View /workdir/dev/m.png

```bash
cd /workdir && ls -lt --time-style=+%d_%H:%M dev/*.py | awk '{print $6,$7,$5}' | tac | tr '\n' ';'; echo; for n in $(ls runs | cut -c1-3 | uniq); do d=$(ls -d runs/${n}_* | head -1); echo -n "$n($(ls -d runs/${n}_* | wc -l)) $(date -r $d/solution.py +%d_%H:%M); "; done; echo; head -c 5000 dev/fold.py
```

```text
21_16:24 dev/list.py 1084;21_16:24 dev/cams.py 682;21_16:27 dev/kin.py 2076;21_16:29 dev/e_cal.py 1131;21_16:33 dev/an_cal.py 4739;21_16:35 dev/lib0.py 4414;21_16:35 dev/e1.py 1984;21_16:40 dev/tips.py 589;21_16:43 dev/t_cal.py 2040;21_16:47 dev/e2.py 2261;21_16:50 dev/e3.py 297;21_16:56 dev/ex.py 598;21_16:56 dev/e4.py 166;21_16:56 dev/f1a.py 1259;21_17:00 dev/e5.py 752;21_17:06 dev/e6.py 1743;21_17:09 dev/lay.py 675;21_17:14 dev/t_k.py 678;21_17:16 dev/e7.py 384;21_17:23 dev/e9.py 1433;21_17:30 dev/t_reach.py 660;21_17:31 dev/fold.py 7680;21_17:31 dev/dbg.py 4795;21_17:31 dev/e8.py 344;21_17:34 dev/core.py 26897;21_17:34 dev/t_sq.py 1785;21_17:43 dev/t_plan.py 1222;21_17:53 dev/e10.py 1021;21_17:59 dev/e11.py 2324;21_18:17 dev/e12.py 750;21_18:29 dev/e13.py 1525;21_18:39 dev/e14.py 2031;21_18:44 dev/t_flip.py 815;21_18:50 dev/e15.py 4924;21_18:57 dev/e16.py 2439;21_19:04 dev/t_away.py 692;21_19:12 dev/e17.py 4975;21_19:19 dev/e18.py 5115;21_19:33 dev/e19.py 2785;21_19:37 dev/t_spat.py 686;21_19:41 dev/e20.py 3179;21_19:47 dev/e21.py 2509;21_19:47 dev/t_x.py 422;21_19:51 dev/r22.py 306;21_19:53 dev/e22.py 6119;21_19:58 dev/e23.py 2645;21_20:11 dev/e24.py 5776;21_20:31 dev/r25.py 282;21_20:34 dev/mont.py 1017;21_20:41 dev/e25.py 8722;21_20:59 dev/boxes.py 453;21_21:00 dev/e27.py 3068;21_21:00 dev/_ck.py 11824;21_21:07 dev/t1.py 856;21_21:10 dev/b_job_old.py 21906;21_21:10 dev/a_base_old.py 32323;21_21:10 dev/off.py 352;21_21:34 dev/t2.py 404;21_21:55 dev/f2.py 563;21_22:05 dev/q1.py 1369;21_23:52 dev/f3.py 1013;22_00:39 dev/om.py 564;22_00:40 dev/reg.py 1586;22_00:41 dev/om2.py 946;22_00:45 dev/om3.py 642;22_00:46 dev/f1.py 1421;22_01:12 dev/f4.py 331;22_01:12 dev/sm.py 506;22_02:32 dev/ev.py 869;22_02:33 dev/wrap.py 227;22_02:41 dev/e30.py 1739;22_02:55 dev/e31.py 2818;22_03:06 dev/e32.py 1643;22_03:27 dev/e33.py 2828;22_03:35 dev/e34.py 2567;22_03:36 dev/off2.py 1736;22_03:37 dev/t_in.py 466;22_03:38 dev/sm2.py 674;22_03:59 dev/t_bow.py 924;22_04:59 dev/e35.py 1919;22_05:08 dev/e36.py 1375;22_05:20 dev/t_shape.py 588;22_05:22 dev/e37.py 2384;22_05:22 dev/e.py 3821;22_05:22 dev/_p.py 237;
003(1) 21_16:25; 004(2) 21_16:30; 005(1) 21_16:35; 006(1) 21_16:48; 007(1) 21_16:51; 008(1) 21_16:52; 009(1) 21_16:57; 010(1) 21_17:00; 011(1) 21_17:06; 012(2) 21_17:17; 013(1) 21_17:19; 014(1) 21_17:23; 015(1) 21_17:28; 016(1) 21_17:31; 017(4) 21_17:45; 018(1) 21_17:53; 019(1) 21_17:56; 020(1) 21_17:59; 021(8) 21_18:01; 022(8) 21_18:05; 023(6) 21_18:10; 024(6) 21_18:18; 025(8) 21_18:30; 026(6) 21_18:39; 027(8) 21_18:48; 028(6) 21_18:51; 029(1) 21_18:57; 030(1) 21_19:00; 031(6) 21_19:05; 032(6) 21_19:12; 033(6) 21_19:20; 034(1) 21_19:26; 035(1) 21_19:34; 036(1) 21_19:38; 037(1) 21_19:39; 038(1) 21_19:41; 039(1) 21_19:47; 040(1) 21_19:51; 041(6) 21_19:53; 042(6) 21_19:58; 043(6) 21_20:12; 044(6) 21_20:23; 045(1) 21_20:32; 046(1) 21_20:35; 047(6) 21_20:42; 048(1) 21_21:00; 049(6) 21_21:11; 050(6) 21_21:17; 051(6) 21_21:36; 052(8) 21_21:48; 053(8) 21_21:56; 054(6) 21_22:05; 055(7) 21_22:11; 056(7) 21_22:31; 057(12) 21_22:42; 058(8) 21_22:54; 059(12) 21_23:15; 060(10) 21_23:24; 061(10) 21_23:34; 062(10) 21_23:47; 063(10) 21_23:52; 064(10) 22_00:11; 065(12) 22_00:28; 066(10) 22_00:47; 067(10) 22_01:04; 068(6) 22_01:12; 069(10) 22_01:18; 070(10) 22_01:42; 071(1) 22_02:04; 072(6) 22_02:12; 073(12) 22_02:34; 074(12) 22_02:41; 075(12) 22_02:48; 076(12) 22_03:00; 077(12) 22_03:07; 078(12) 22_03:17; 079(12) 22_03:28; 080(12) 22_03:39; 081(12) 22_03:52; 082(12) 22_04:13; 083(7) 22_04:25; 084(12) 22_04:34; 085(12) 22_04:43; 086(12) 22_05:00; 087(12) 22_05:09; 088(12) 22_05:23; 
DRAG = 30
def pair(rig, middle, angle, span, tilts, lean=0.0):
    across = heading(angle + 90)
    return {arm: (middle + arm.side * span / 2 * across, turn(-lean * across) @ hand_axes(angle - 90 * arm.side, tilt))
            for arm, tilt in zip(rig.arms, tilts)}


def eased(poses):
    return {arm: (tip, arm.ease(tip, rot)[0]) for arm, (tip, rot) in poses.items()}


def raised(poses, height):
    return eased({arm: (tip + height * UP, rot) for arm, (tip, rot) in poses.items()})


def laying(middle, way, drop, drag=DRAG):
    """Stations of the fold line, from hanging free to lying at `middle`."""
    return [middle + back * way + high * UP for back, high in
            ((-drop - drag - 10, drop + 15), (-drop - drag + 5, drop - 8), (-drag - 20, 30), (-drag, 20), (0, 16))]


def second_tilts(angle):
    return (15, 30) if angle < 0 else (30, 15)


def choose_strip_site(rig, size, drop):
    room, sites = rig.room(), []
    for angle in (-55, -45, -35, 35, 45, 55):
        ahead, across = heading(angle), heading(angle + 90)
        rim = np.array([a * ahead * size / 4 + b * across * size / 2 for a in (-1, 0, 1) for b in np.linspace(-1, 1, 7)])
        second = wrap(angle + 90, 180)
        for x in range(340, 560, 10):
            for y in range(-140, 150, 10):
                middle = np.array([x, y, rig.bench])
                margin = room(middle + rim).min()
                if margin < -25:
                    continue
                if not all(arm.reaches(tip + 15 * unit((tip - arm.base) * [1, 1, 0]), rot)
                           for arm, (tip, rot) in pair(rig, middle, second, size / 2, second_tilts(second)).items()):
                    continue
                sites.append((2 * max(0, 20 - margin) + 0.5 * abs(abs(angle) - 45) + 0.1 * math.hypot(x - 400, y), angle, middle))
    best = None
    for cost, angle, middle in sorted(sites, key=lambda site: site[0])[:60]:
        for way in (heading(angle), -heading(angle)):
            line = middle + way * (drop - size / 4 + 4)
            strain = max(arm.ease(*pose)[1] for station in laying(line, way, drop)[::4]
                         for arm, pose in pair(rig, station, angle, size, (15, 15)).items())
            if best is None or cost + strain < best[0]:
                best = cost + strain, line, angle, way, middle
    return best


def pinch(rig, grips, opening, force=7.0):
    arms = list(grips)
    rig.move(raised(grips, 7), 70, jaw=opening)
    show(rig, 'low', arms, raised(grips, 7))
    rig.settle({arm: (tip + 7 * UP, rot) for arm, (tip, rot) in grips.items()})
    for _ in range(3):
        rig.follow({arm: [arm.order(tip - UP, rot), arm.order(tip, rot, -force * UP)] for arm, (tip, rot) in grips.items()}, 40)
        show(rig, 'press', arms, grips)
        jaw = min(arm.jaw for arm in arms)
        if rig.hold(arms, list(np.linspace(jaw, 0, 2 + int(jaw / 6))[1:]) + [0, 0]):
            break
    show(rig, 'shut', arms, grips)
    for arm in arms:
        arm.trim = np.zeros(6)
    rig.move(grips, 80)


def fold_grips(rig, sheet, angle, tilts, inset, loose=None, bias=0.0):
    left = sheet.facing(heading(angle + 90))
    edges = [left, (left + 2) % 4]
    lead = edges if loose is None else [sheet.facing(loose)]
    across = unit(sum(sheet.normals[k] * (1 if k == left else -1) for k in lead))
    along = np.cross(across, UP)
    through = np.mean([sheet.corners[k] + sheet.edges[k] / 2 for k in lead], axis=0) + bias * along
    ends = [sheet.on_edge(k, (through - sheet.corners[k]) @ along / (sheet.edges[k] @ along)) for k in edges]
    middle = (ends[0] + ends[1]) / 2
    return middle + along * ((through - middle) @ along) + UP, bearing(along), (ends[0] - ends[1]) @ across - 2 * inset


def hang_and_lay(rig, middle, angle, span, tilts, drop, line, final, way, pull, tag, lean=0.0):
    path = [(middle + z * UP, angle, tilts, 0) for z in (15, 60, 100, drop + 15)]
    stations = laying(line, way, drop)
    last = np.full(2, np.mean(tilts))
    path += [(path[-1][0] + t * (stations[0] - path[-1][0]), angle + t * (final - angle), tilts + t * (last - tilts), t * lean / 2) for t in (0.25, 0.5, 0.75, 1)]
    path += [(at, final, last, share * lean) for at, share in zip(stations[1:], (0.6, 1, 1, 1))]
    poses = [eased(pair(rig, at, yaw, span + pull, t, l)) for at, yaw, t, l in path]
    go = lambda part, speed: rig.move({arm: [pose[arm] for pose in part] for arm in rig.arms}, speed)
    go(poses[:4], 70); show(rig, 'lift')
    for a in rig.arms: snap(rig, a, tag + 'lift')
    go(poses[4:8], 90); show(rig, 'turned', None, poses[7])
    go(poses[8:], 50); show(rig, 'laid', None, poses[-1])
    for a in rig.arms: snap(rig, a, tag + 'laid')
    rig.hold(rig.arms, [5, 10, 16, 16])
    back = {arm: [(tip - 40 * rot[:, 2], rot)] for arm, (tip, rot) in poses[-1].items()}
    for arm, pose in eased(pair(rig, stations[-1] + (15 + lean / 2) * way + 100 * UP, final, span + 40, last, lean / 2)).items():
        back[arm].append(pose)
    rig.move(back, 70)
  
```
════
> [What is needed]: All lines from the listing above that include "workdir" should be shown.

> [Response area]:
View /workdir/dev/m.png
cd /workdir && ls -lt --time-style=+%d_%H:%M dev/*.py | awk '{print $6,$7,$5}' | tac | tr '\n' ';'; echo; for n in $(ls runs | cut -c1-3 | uniq); do d=$(ls -d runs/${n}_* | head -1); echo -n "$n($(ls -d runs/${n}_* | wc -l)) $(date -r $d/solution.py +%d_%H:%M); "; done; echo; head -c 5000 dev/fold.py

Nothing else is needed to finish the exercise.